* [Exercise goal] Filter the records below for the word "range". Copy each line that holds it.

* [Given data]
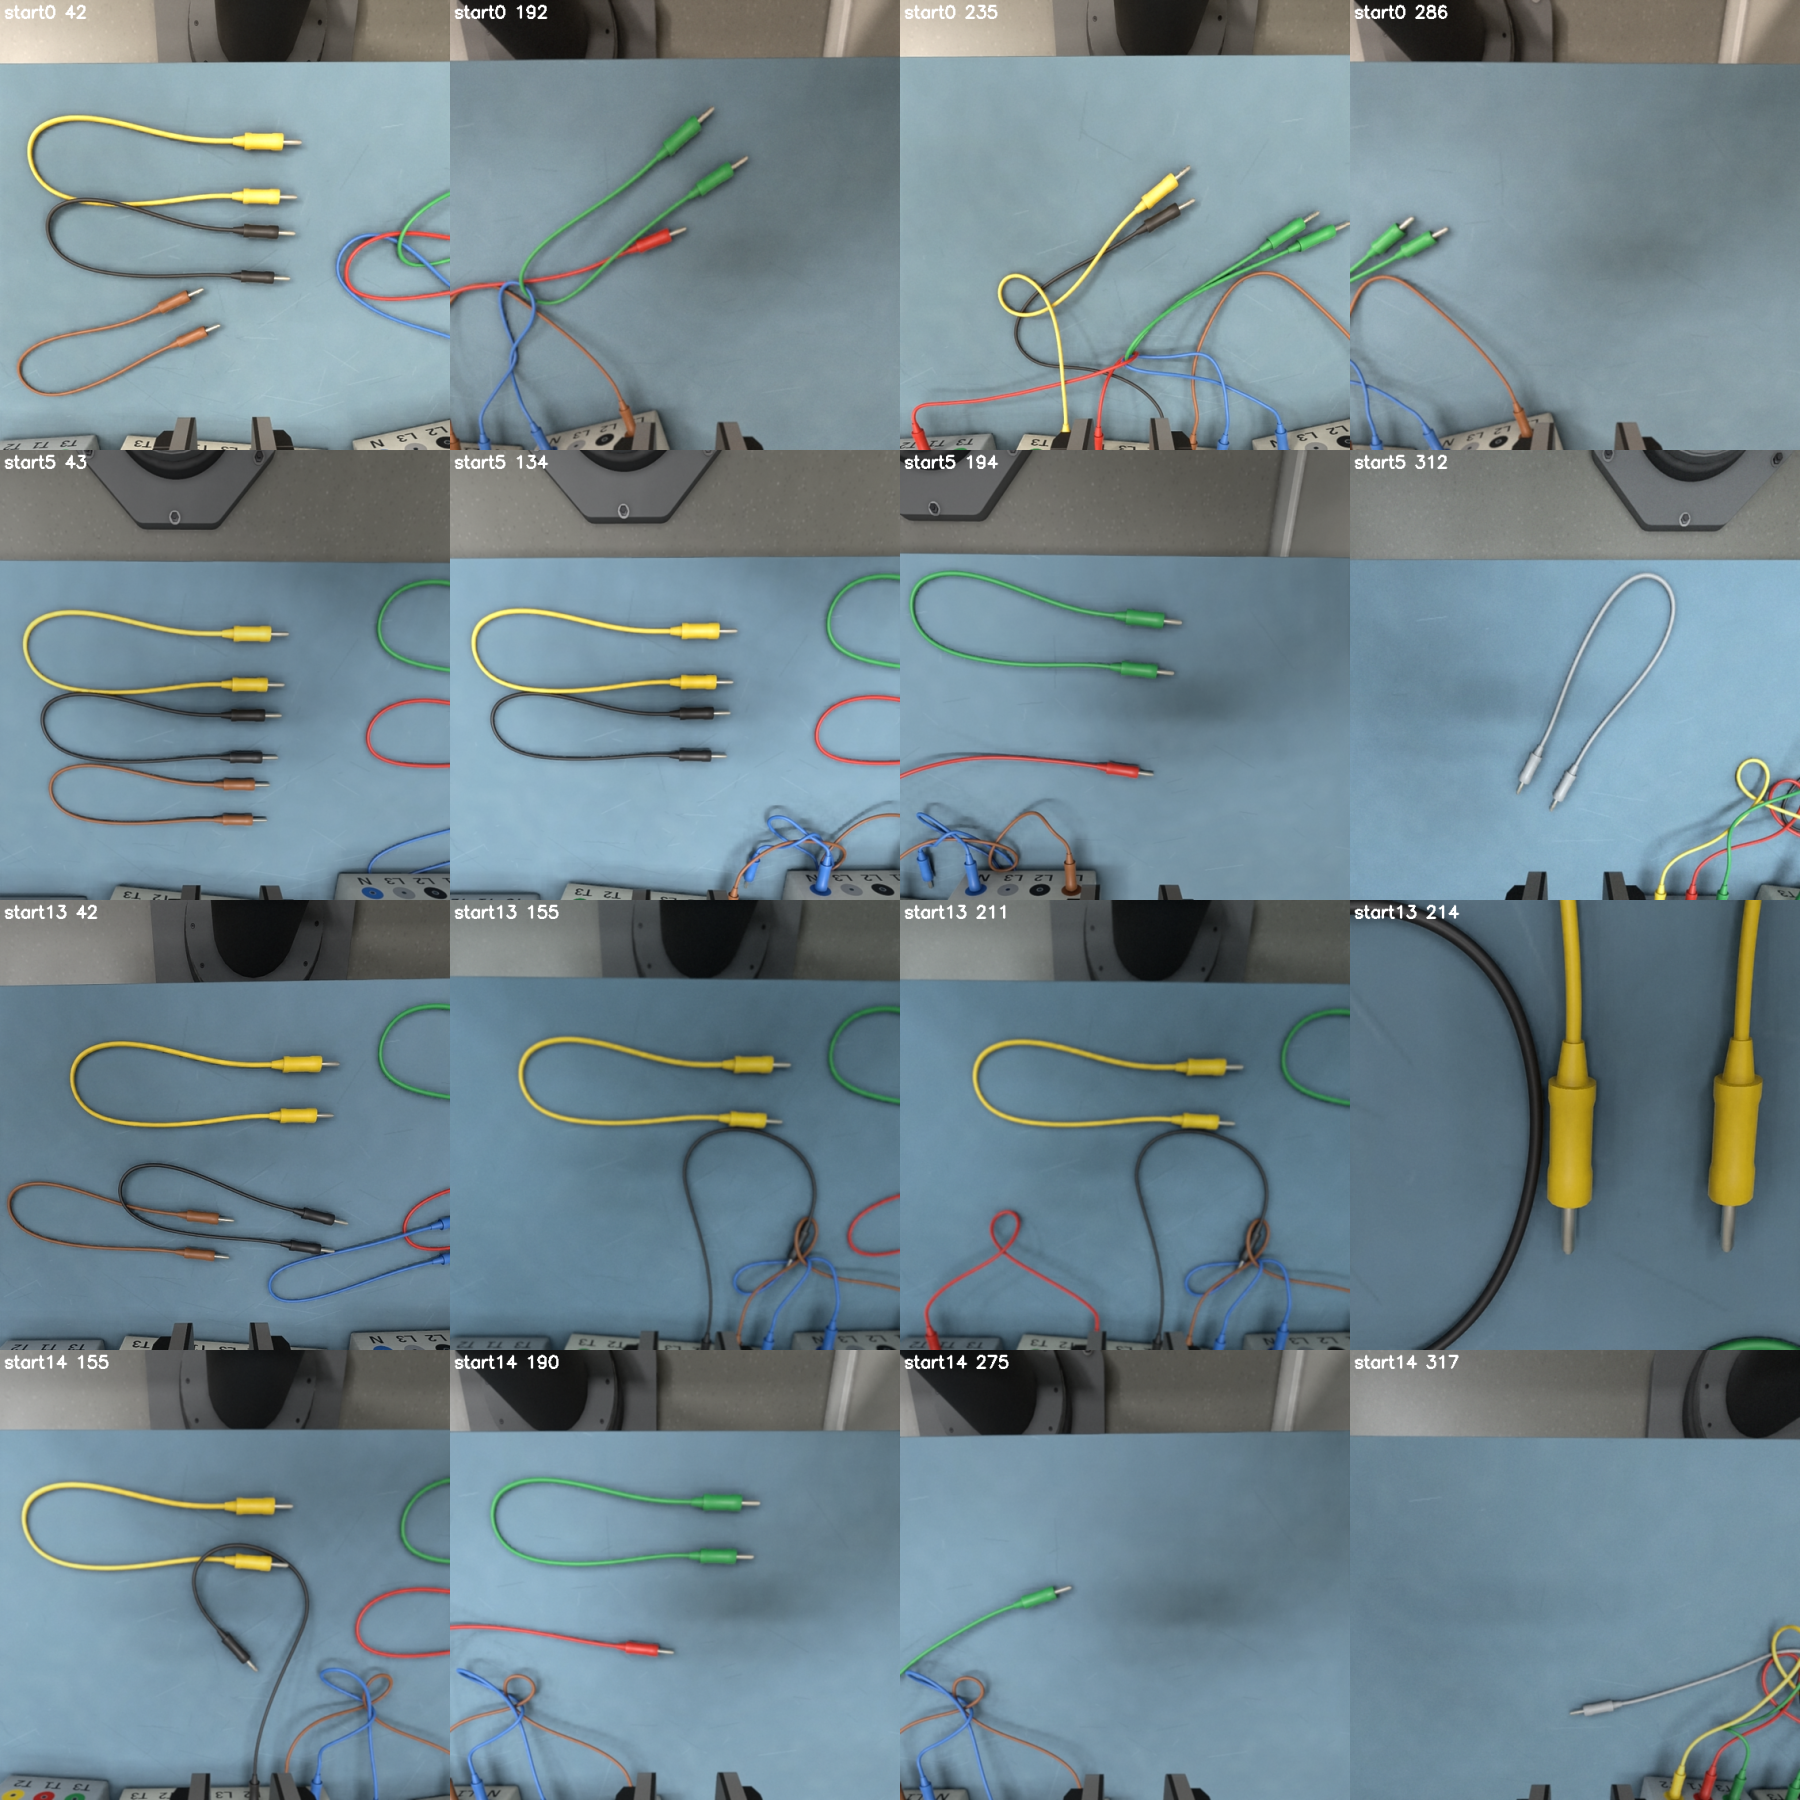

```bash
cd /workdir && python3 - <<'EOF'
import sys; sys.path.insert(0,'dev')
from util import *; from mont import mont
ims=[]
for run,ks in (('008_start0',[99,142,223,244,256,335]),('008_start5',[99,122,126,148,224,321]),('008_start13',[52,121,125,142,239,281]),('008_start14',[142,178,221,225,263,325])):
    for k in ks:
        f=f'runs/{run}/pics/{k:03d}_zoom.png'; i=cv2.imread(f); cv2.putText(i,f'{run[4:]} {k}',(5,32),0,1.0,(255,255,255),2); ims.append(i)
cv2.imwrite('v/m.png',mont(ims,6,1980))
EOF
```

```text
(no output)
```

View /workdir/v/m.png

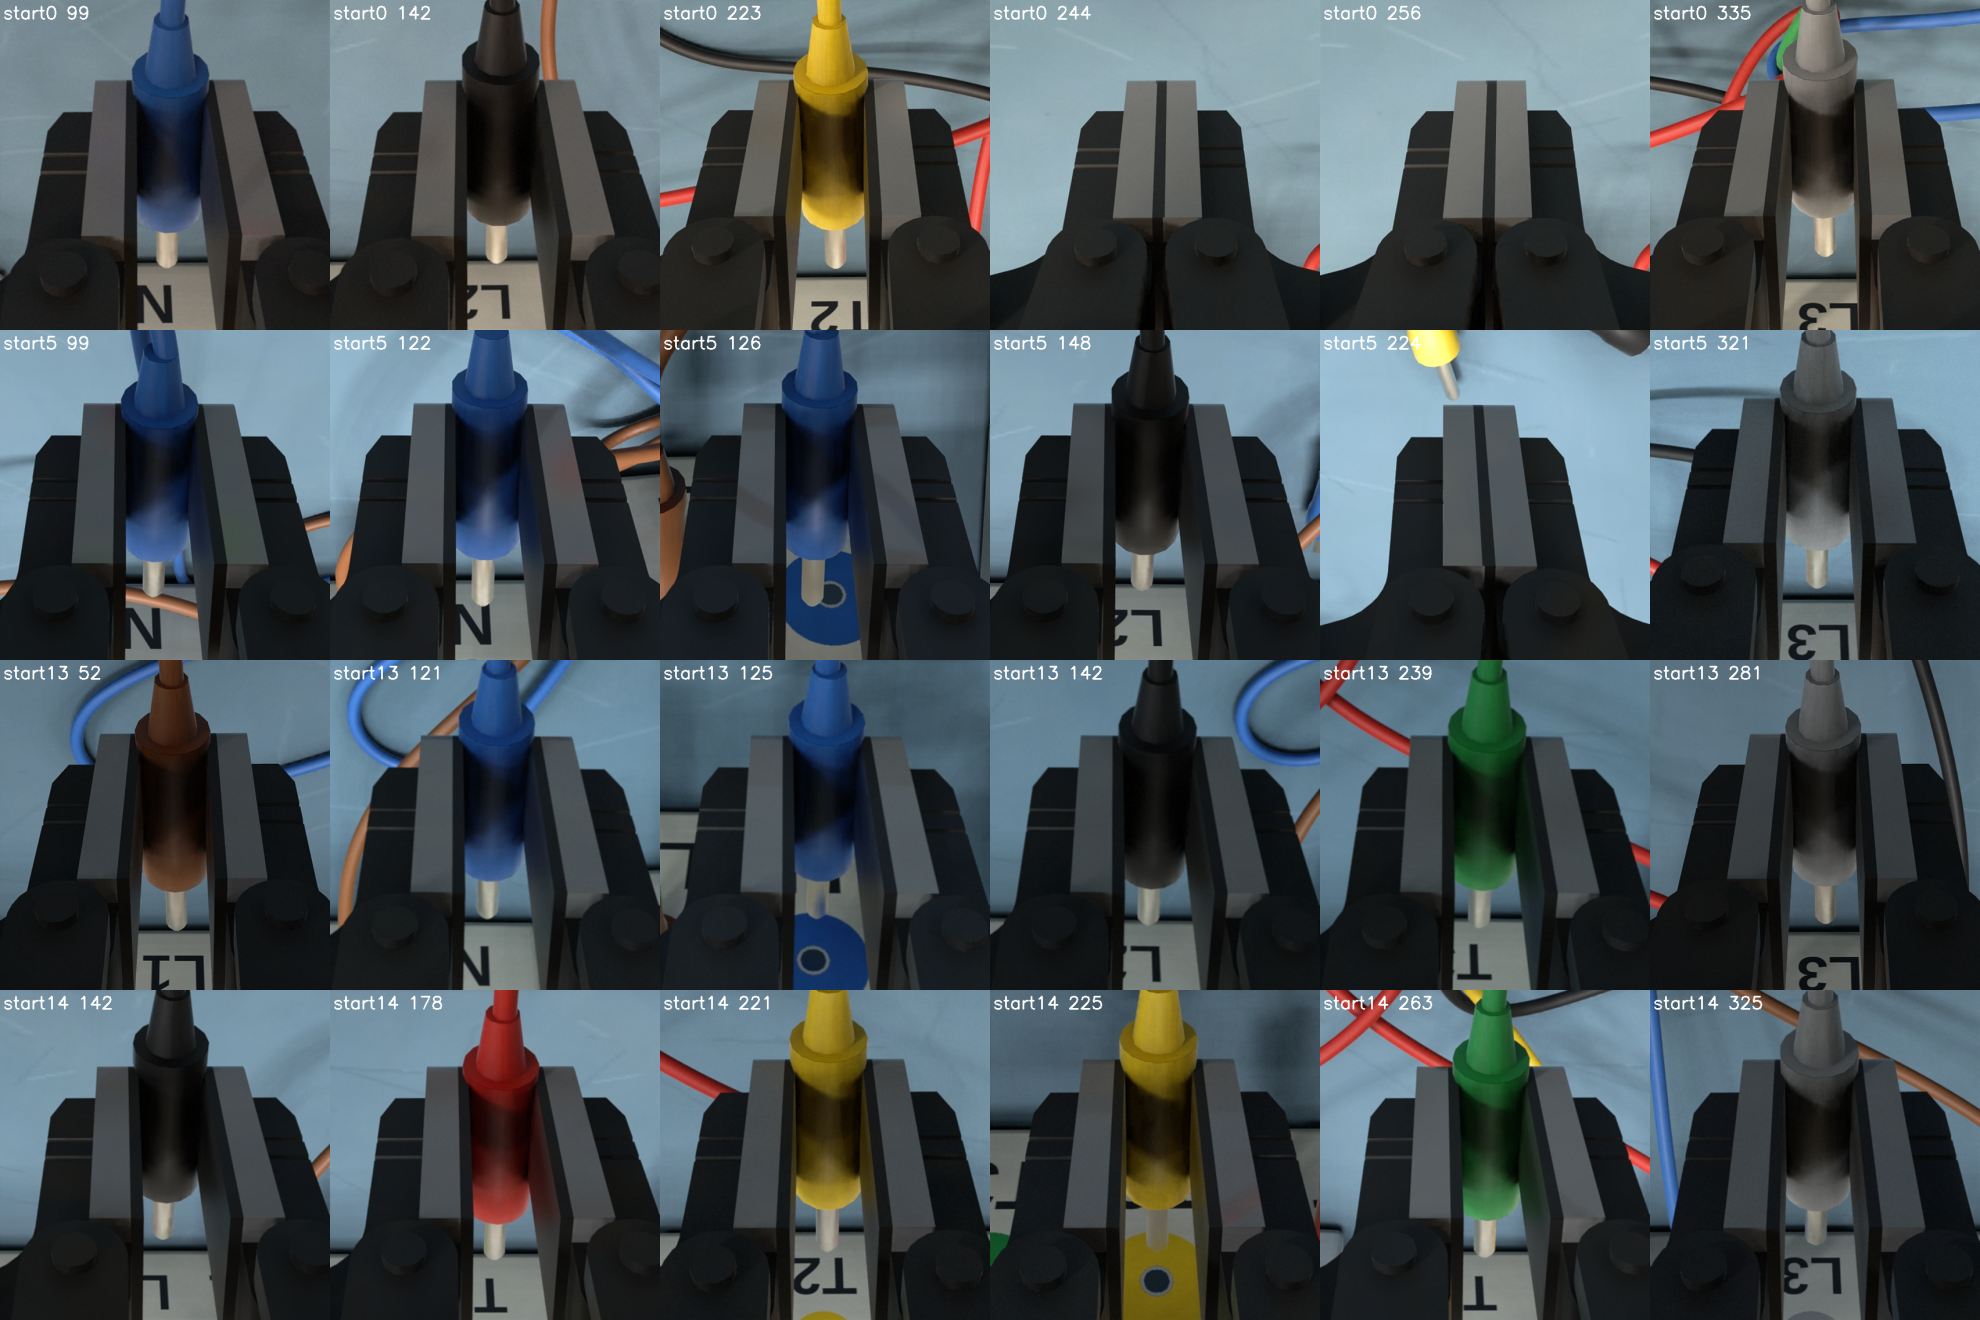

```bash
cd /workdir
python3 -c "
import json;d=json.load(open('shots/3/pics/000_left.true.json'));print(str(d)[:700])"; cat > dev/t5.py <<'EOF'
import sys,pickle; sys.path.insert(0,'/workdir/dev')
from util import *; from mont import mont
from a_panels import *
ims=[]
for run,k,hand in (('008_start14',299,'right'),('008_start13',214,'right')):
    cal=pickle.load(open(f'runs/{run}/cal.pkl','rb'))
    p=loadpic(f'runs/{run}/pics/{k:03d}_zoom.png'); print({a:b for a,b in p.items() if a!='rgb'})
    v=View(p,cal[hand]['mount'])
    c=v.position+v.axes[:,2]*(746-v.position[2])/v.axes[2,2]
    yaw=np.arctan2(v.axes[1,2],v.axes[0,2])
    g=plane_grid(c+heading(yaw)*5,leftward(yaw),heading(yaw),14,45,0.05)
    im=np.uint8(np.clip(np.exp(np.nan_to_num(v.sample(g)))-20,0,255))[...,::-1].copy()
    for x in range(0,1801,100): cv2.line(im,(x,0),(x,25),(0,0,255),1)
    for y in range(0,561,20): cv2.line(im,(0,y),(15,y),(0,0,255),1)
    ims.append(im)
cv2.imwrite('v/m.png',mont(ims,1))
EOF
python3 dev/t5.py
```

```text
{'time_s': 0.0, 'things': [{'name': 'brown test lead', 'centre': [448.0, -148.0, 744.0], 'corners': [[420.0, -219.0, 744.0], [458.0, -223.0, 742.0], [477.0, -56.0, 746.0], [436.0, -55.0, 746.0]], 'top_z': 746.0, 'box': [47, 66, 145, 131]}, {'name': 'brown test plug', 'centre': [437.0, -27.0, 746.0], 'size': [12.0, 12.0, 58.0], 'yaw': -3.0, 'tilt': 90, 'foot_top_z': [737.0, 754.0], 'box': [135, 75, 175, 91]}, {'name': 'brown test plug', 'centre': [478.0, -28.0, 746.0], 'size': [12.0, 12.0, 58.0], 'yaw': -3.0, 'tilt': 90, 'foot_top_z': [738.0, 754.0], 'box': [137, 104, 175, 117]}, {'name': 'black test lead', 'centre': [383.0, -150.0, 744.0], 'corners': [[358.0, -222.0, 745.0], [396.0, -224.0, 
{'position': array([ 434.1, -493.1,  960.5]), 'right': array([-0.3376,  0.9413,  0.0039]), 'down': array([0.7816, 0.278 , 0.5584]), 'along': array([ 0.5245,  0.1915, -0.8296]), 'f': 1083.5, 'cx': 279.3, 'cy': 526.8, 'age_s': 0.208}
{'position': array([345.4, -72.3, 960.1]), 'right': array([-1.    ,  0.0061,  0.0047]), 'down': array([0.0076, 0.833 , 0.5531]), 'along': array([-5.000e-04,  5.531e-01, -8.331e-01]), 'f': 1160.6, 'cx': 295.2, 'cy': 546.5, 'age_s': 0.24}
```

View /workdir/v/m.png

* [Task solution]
    for x in range(0,1801,100): cv2.line(im,(x,0),(x,25),(0,0,255),1)
    for y in range(0,561,20): cv2.line(im,(0,y),(15,y),(0,0,255),1)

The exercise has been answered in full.